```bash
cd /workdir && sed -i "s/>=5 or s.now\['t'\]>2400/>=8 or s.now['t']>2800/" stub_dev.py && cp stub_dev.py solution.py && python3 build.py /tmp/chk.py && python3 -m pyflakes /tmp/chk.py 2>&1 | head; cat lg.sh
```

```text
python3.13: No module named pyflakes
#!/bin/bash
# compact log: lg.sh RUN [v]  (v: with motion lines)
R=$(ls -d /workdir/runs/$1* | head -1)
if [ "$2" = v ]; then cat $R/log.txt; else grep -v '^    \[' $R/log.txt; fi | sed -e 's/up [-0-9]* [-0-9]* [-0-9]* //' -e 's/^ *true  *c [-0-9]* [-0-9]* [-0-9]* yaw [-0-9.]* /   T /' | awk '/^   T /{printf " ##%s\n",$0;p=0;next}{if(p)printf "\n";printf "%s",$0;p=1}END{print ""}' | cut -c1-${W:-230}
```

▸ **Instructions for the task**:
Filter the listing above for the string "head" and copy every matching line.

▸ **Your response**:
cd /workdir && sed -i "s/>=5 or s.now\['t'\]>2400/>=8 or s.now['t']>2800/" stub_dev.py && cp stub_dev.py solution.py && python3 build.py /tmp/chk.py && python3 -m pyflakes /tmp/chk.py 2>&1 | head; cat lg.sh
R=$(ls -d /workdir/runs/$1* | head -1)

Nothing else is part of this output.